The Queen is on her last journey back to Buckingham Palace from Edinburgh.

The Queen went back to Buckingham Palace, where she will spend her last night.

Her Majesty’s coffin has lain in St Giles’ Cathedral in Edinburgh for the past 24 hours and 26,000 people have marched past her body to pay their respects.

It is now being flown to Edinburgh Airport, from where it will be flown to RAF Northolt outside London, escorted by Anne, the Princess Royal, and her husband, Vice Admiral Sir Timothy Lawrence, aboard a RAF Globemaster C-17.

King Charles will be waiting to meet the royal hearse as soon as he returns to Buckingham Palace. He will be joined by Queen Consort Camilla, as well as Prince William and his wife, the new Princess of Wales.

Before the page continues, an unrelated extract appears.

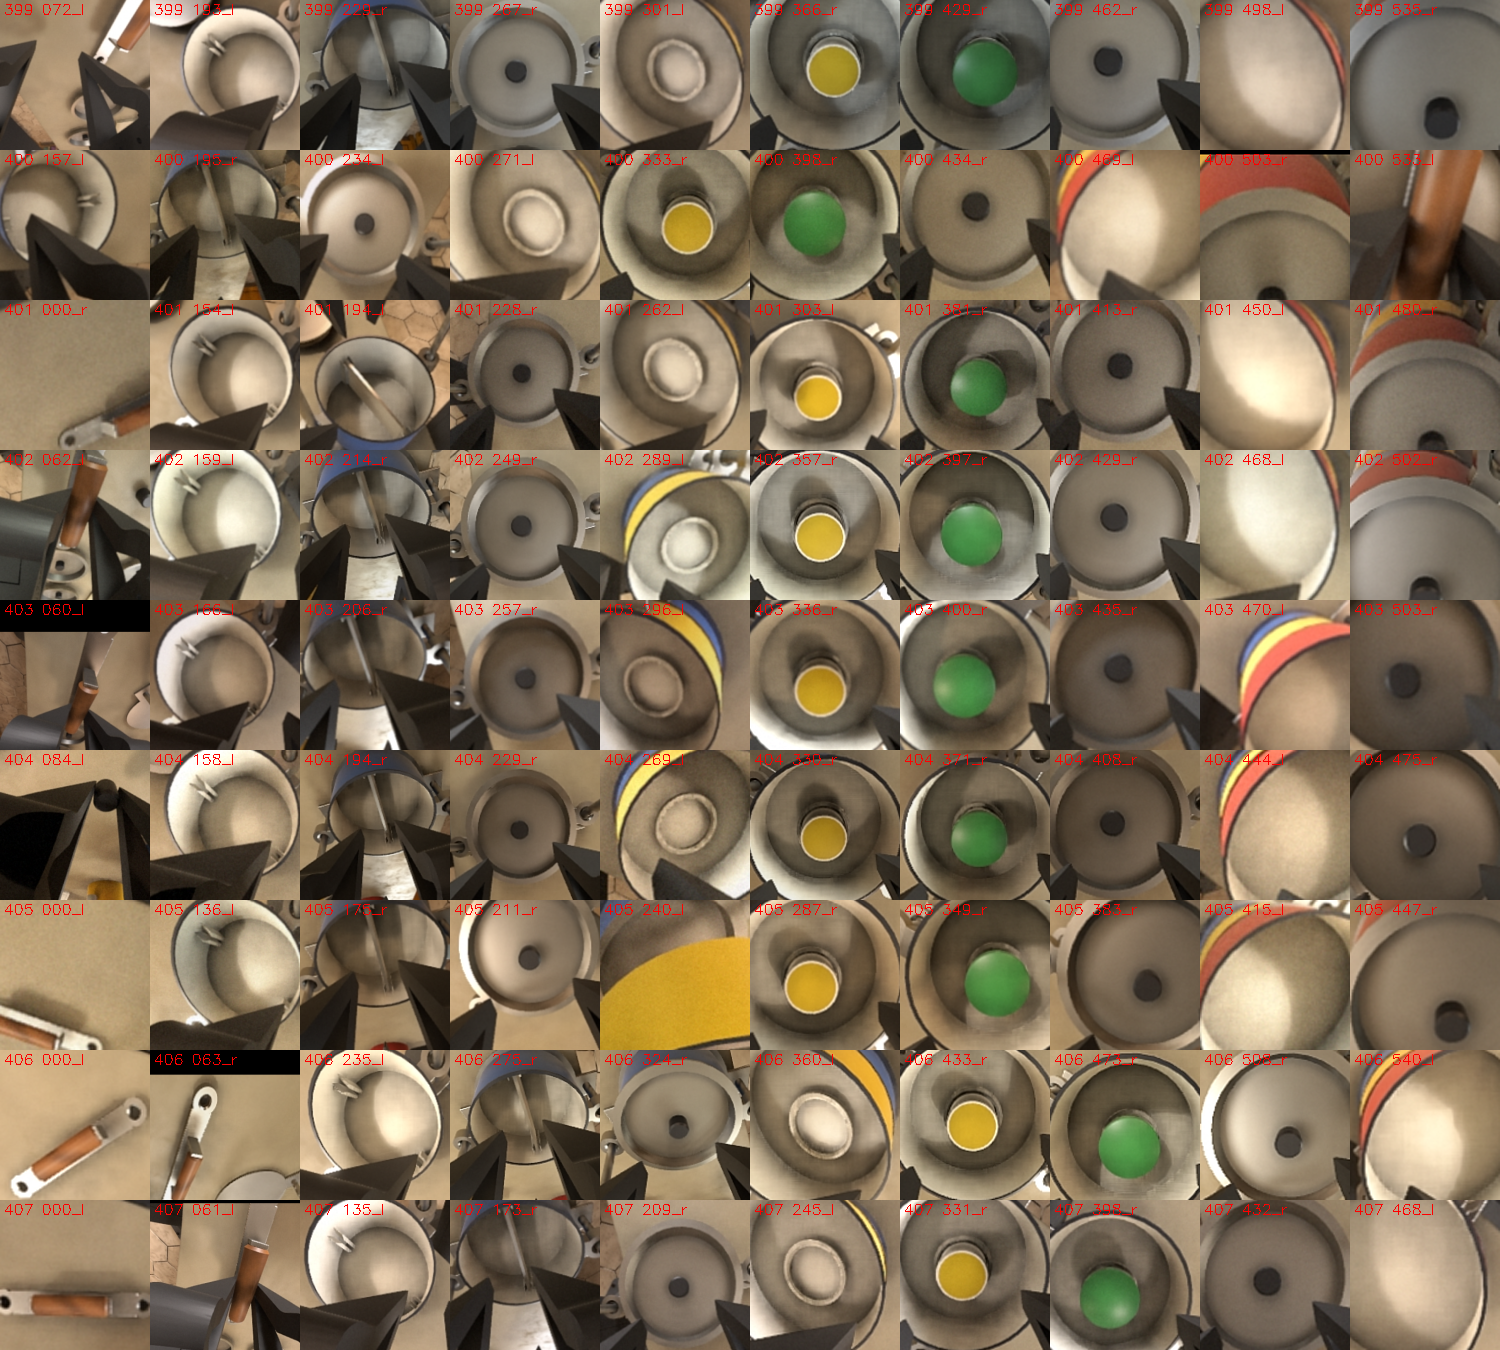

Thousands of people filled the streets of Edinburgh as Her Majesty’s coffin, wrapped in the Royal Standard, left St Giles’ Cathedral.

Solemn mourners applauded as the pallbearers placed the coffin in the royal hearse before the cortege slowly drove out of the city.

The roads on the way to the airport were jammed with well-wishers hoping to catch a glimpse of the Queen’s coffin.

More crowds of people will be waiting for Her Majesty when she later enters London.

The Queen’s coffin will be placed in Buckingham Palace’s Battle Room overnight before moving to Westminster Hall on Wednesday afternoon (UK time).

Members of the public will then be allowed to visit the Queen’s coffin, as it has been in its condition for more than four days.

More than a million people are expected to walk past the body of the late monarch, and visitors are allowed 24 hours a day.

As part of what could be the largest security operation in Britain’s history, police will check bags and force people to move while they queue up to 35 hours to look at the late monarch’s coffin.

Charles’ historic visit

King Charles spent Tuesday in Northern Ireland, flying in from Edinburgh in the morning (UK time).

The new sovereign met well-wishers, including a corgi named Connie, near Hillsborough Castle, home of the royal family in Northern Ireland.

He met with leaders across politically divided Northern Ireland before delivering a poignant speech about following his late mother’s “brilliant example”.

“On behalf of my entire family, I can only express my most sincere thanks for your condolences,” he told those gathered at the castle.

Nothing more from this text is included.